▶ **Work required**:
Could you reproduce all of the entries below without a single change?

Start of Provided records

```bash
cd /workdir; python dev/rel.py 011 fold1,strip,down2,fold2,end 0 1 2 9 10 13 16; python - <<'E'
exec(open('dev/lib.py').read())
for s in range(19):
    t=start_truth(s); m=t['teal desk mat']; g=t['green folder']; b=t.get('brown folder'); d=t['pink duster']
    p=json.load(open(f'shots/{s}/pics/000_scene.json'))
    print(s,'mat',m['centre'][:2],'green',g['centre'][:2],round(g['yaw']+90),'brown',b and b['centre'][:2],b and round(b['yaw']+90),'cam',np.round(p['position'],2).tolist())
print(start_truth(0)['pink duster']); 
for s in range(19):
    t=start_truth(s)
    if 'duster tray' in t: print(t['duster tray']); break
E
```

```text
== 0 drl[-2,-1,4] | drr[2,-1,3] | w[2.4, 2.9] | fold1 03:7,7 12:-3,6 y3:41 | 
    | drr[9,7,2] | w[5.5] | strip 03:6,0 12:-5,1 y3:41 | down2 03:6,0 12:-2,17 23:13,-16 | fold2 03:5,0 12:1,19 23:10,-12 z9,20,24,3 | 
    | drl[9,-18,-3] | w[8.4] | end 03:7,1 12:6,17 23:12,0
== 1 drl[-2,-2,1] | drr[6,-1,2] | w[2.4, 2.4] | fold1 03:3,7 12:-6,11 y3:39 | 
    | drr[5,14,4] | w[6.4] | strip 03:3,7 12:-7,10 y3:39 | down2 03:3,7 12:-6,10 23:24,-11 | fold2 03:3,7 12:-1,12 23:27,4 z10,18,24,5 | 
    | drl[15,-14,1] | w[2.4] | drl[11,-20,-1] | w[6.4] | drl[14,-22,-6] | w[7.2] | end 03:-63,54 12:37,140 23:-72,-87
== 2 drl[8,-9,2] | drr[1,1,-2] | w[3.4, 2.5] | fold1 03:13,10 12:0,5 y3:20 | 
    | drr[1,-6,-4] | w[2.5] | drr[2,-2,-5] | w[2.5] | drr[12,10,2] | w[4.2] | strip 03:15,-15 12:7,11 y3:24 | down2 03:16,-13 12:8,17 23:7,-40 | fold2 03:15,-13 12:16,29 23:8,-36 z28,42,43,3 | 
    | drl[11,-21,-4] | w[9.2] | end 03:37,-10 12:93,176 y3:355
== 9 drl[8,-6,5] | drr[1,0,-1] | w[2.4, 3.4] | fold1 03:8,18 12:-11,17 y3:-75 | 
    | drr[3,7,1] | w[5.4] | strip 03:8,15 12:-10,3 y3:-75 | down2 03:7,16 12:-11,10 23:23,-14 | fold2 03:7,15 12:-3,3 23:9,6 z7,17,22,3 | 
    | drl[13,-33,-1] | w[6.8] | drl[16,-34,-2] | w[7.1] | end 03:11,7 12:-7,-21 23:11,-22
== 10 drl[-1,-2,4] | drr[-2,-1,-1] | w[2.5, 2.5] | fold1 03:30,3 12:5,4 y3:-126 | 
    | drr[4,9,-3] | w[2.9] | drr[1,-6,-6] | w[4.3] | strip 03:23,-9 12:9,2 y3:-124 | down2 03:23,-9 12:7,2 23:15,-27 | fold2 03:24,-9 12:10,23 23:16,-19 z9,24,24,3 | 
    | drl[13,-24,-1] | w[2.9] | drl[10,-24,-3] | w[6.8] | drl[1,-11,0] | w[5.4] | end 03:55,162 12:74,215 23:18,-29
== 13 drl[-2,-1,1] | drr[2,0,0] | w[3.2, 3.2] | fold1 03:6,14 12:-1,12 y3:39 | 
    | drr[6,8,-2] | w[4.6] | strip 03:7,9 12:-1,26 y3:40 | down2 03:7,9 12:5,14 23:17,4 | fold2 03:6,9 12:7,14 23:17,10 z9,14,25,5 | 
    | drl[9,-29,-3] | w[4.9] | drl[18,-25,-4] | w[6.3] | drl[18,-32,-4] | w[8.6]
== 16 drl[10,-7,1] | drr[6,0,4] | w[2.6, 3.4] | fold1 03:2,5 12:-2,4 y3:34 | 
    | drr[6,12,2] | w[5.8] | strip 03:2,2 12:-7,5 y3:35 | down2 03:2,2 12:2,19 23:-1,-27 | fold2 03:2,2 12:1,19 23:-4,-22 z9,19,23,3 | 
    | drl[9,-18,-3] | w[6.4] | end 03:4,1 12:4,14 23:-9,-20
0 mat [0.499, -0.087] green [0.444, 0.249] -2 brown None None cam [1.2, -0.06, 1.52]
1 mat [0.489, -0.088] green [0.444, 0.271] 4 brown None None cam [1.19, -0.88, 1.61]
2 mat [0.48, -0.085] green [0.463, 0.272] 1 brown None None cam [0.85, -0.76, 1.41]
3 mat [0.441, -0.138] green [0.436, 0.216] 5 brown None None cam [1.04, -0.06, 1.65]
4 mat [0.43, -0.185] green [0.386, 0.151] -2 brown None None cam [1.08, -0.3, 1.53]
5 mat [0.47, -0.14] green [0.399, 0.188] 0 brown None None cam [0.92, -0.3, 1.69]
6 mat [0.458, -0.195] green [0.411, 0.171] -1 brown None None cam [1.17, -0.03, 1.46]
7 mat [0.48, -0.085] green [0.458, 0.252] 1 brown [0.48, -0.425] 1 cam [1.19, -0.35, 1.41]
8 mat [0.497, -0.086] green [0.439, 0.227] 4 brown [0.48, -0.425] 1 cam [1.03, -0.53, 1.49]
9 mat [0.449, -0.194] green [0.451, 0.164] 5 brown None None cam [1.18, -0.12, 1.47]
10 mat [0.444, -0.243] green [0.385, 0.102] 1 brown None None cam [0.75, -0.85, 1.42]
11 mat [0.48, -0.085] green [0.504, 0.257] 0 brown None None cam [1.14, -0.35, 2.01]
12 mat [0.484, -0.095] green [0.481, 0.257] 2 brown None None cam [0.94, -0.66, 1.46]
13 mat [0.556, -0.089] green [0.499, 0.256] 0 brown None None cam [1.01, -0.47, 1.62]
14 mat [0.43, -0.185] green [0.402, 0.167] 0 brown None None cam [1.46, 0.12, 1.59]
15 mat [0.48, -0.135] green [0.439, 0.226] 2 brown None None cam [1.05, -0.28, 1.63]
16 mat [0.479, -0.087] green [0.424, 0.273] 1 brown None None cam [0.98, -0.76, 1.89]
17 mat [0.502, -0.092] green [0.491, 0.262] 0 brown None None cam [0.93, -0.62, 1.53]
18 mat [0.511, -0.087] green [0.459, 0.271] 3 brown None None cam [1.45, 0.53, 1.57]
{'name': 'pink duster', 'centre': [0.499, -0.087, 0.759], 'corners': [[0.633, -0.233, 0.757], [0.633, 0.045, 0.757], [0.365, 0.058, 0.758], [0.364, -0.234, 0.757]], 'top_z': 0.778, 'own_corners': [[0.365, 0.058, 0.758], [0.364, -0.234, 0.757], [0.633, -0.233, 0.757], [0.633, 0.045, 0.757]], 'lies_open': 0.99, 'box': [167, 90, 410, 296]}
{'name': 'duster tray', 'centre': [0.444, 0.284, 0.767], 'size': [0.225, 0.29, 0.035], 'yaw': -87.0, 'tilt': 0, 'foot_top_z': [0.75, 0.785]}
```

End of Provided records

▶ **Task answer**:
```bash
cd /workdir; python dev/rel.py 011 fold1,strip,down2,fold2,end 0 1 2 9 10 13 16; python - <<'E'
exec(open('dev/lib.py').read())
for s in range(19):
    t=start_truth(s); m=t['teal desk mat']; g=t['green folder']; b=t.get('brown folder'); d=t['pink duster']
    p=json.load(open(f'shots/{s}/pics/000_scene.json'))
    print(s,'mat',m['centre'][:2],'green',g['centre'][:2],round(g['yaw']+90),'brown',b and b['centre'][:2],b and round(b['yaw']+90),'cam',np.round(p['position'],2).tolist())
print(start_truth(0)['pink duster']); 
for s in range(19):
    t=start_truth(s)
    if 'duster tray' in t: print(t['duster tray']); break
E
```

```text
== 0 drl[-2,-1,4] | drr[2,-1,3] | w[2.4, 2.9] | fold1 03:7,7 12:-3,6 y3:41 | 
    | drr[9,7,2] | w[5.5] | strip 03:6,0 12:-5,1 y3:41 | down2 03:6,0 12:-2,17 23:13,-16 | fold2 03:5,0 12:1,19 23:10,-12 z9,20,24,3 | 
    | drl[9,-18,-3] | w[8.4] | end 03:7,1 12:6,17 23:12,0
== 1 drl[-2,-2,1] | drr[6,-1,2] | w[2.4, 2.4] | fold1 03:3,7 12:-6,11 y3:39 | 
    | drr[5,14,4] | w[6.4] | strip 03:3,7 12:-7,10 y3:39 | down2 03:3,7 12:-6,10 23:24,-11 | fold2 03:3,7 12:-1,12 23:27,4 z10,18,24,5 | 
    | drl[15,-14,1] | w[2.4] | drl[11,-20,-1] | w[6.4] | drl[14,-22,-6] | w[7.2] | end 03:-63,54 12:37,140 23:-72,-87
== 2 drl[8,-9,2] | drr[1,1,-2] | w[3.4, 2.5] | fold1 03:13,10 12:0,5 y3:20 | 
    | drr[1,-6,-4] | w[2.5] | drr[2,-2,-5] | w[2.5] | drr[12,10,2] | w[4.2] | strip 03:15,-15 12:7,11 y3:24 | down2 03:16,-13 12:8,17 23:7,-40 | fold2 03:15,-13 12:16,29 23:8,-36 z28,42,43,3 | 
    | drl[11,-21,-4] | w[9.2] | end 03:37,-10 12:93,176 y3:355
== 9 drl[8,-6,5] | drr[1,0,-1] | w[2.4, 3.4] | fold1 03:8,18 12:-11,17 y3:-75 | 
    | drr[3,7,1] | w[5.4] | strip 03:8,15 12:-10,3 y3:-75 | down2 03:7,16 12:-11,10 23:23,-14 | fold2 03:7,15 12:-3,3 23:9,6 z7,17,22,3 | 
    | drl[13,-33,-1] | w[6.8] | drl[16,-34,-2] | w[7.1] | end 03:11,7 12:-7,-21 23:11,-22
== 10 drl[-1,-2,4] | drr[-2,-1,-1] | w[2.5, 2.5] | fold1 03:30,3 12:5,4 y3:-126 | 
    | drr[4,9,-3] | w[2.9] | drr[1,-6,-6] | w[4.3] | strip 03:23,-9 12:9,2 y3:-124 | down2 03:23,-9 12:7,2 23:15,-27 | fold2 03:24,-9 12:10,23 23:16,-19 z9,24,24,3 | 
    | drl[13,-24,-1] | w[2.9] | drl[10,-24,-3] | w[6.8] | drl[1,-11,0] | w[5.4] | end 03:55,162 12:74,215 23:18,-29
== 13 drl[-2,-1,1] | drr[2,0,0] | w[3.2, 3.2] | fold1 03:6,14 12:-1,12 y3:39 | 
    | drr[6,8,-2] | w[4.6] | strip 03:7,9 12:-1,26 y3:40 | down2 03:7,9 12:5,14 23:17,4 | fold2 03:6,9 12:7,14 23:17,10 z9,14,25,5 | 
    | drl[9,-29,-3] | w[4.9] | drl[18,-25,-4] | w[6.3] | drl[18,-32,-4] | w[8.6]
== 16 drl[10,-7,1] | drr[6,0,4] | w[2.6, 3.4] | fold1 03:2,5 12:-2,4 y3:34 | 
    | drr[6,12,2] | w[5.8] | strip 03:2,2 12:-7,5 y3:35 | down2 03:2,2 12:2,19 23:-1,-27 | fold2 03:2,2 12:1,19 23:-4,-22 z9,19,23,3 | 
    | drl[9,-18,-3] | w[6.4] | end 03:4,1 12:4,14 23:-9,-20
0 mat [0.499, -0.087] green [0.444, 0.249] -2 brown None None cam [1.2, -0.06, 1.52]
1 mat [0.489, -0.088] green [0.444, 0.271] 4 brown None None cam [1.19, -0.88, 1.61]
2 mat [0.48, -0.085] green [0.463, 0.272] 1 brown None None cam [0.85, -0.76, 1.41]
3 mat [0.441, -0.138] green [0.436, 0.216] 5 brown None None cam [1.04, -0.06, 1.65]
4 mat [0.43, -0.185] green [0.386, 0.151] -2 brown None None cam [1.08, -0.3, 1.53]
5 mat [0.47, -0.14] green [0.399, 0.188] 0 brown None None cam [0.92, -0.3, 1.69]
6 mat [0.458, -0.195] green [0.411, 0.171] -1 brown None None cam [1.17, -0.03, 1.46]
7 mat [0.48, -0.085] green [0.458, 0.252] 1 brown [0.48, -0.425] 1 cam [1.19, -0.35, 1.41]
8 mat [0.497, -0.086] green [0.439, 0.227] 4 brown [0.48, -0.425] 1 cam [1.03, -0.53, 1.49]
9 mat [0.449, -0.194] green [0.451, 0.164] 5 brown None None cam [1.18, -0.12, 1.47]
10 mat [0.444, -0.243] green [0.385, 0.102] 1 brown None None cam [0.75, -0.85, 1.42]
11 mat [0.48, -0.085] green [0.504, 0.257] 0 brown None None cam [1.14, -0.35, 2.01]
12 mat [0.484, -0.095] green [0.481, 0.257] 2 brown None None cam [0.94, -0.66, 1.46]
13 mat [0.556, -0.089] green [0.499, 0.256] 0 brown None None cam [1.01, -0.47, 1.62]
14 mat [0.43, -0.185] green [0.402, 0.167] 0 brown None None cam [1.46, 0.12, 1.59]
15 mat [0.48, -0.135] green [0.439, 0.226] 2 brown None None cam [1.05, -0.28, 1.63]
16 mat [0.479, -0.087] green [0.424, 0.273] 1 brown None None cam [0.98, -0.76, 1.89]
17 mat [0.502, -0.092] green [0.491, 0.262] 0 brown None None cam [0.93, -0.62, 1.53]
18 mat [0.511, -0.087] green [0.459, 0.271] 3 brown None None cam [1.45, 0.53, 1.57]
{'name': 'pink duster', 'centre': [0.499, -0.087, 0.759], 'corners': [[0.633, -0.233, 0.757], [0.633, 0.045, 0.757], [0.365, 0.058, 0.758], [0.364, -0.234, 0.757]], 'top_z': 0.778, 'own_corners': [[0.365, 0.058, 0.758], [0.364, -0.234, 0.757], [0.633, -0.233, 0.757], [0.633, 0.045, 0.757]], 'lies_open': 0.99, 'box': [167, 90, 410, 296]}
{'name': 'duster tray', 'centre': [0.444, 0.284, 0.767], 'size': [0.225, 0.29, 0.035], 'yaw': -87.0, 'tilt': 0, 'foot_top_z': [0.75, 0.785]}
```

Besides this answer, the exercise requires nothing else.